Image credit: Zach Neto (Photo By Winslow Townson/Getty Images)

For many decades, there’s been a misconception that nowadays, baseball is rushing its prospects to the majors, failing to provide the seasoning that baseball used to provide.

This is a complaint that was prevalent in the 1980s and 1990s, and you still hear it today.

But it’s a fallacy. In reality, great players often speed through the minors. You can find examples in every generation.

In recent years, Juan Soto had 512 minor league plate appearances before he reached the majors. Bryce Harper had 536 MiLB plate appearances before he reached the majors. Go back a generation and Alex Rodriguez had 712 MiLB plate appearances before he settled into the majors for good. Ken Griffey Jr. only had 324 minor league plate appearances. Dave Winfield skipped the minors entirely. The Brewers deemed Robin Yount ready after 276 plate appearances in the short-season New York-Penn League.

In every generation, there are players who violate the generally understood rules of how much seasoning a player needs in the minors because holding them back doesn’t make sense.

The Angels promoted Zach Neto to the majors on Saturday. The 2022 first-round pick became the first player from last year’s draft to reach the majors and he became one of only 18 position player draftees from the 21st century to reach the majors by the end of the season following their draft year.

You may think that the Angels’ decision to promote Neto to the majors so quickly after just the briefest of minor league stints is an incredibly risky gamble that puts a young player in a sink-or-swim scenario that could derail his development.

That’s possible, but if you look at the history of other fast-moving position players in the 21st century, it’s actually an extremely strong indicator of success. If recent history is any indication, Neto’s rapid promotion to the majors is more likely to be a sign of stardom to come than it is a decision that will come back to haunt the Angels.
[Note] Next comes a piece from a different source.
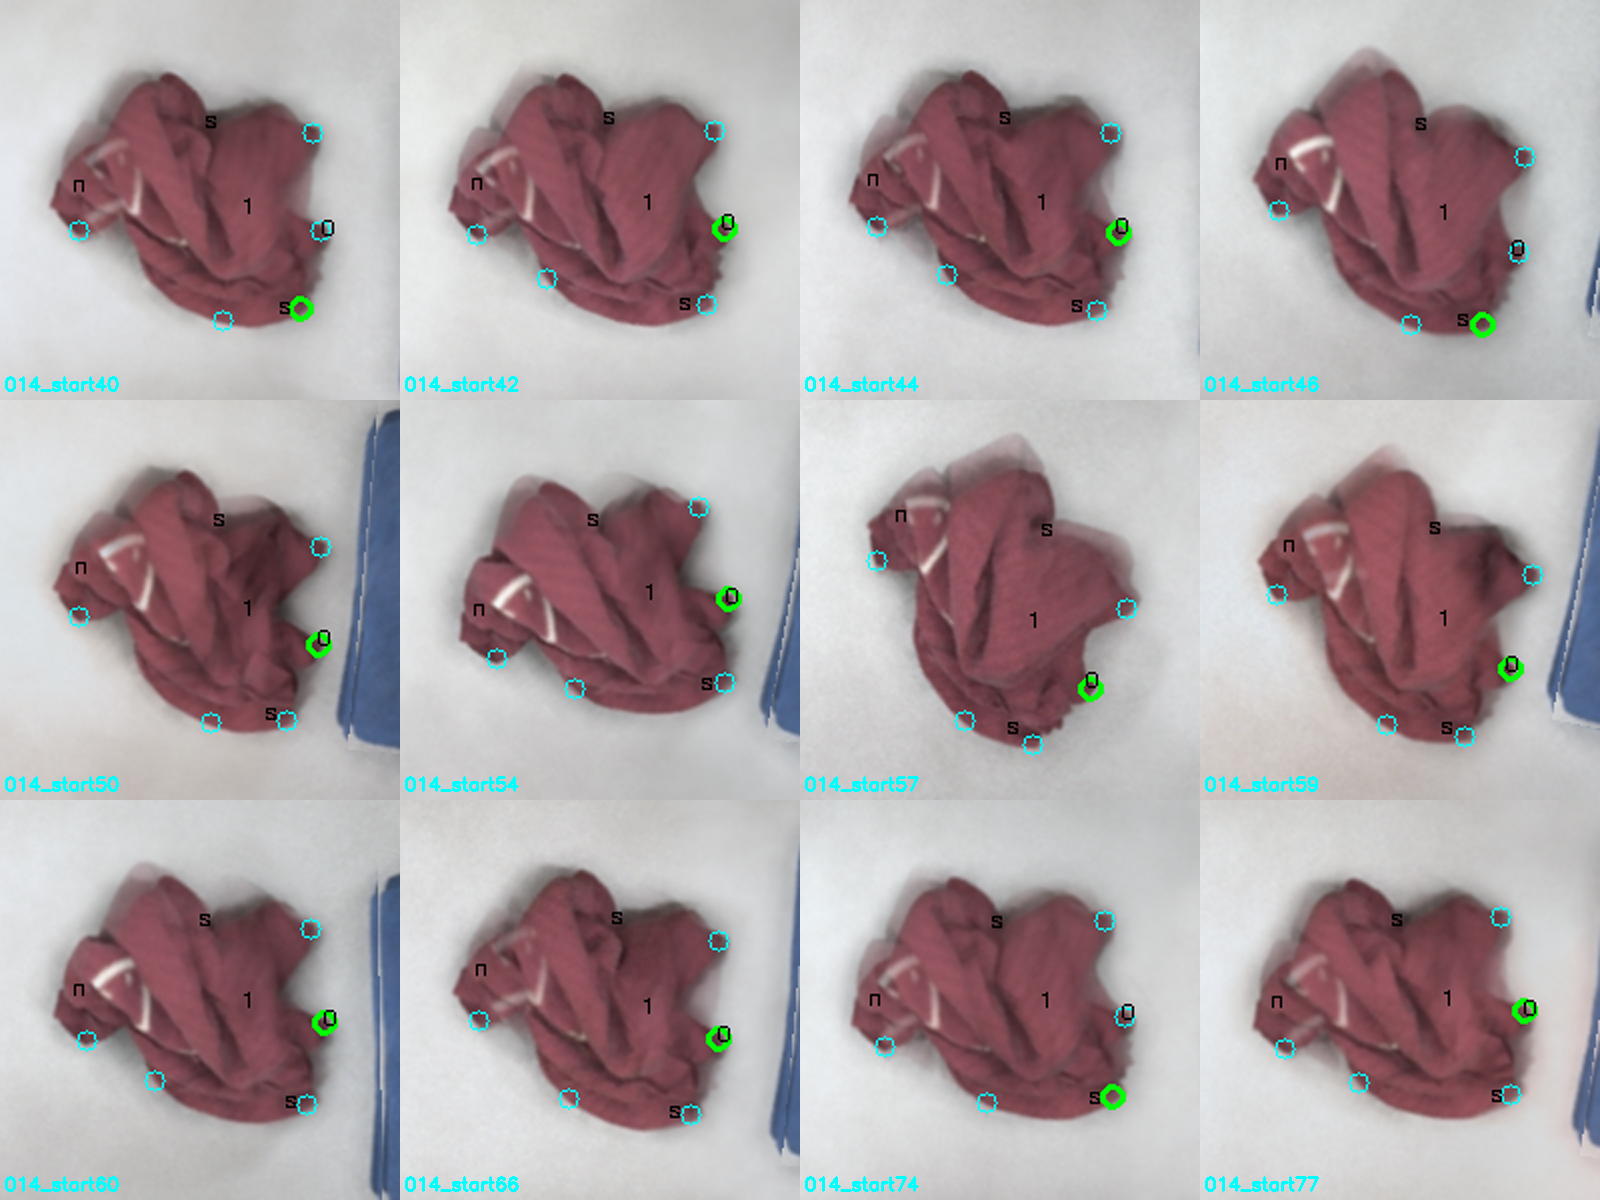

(This is a study of position players, a study of pitchers would find more cautionary tales).

Of the other 17 position player draftees to reach the majors before the end of the season following their draft year (in the 21st century), nine have produced 15-plus career bWAR. The list includes Buster Posey, Troy Tulowitzki, Alex Bregman, Ryan Zimmerman and Trea Turner. Even more impressively, 13 of the other 17 have had at least one season of three-plus bWAR.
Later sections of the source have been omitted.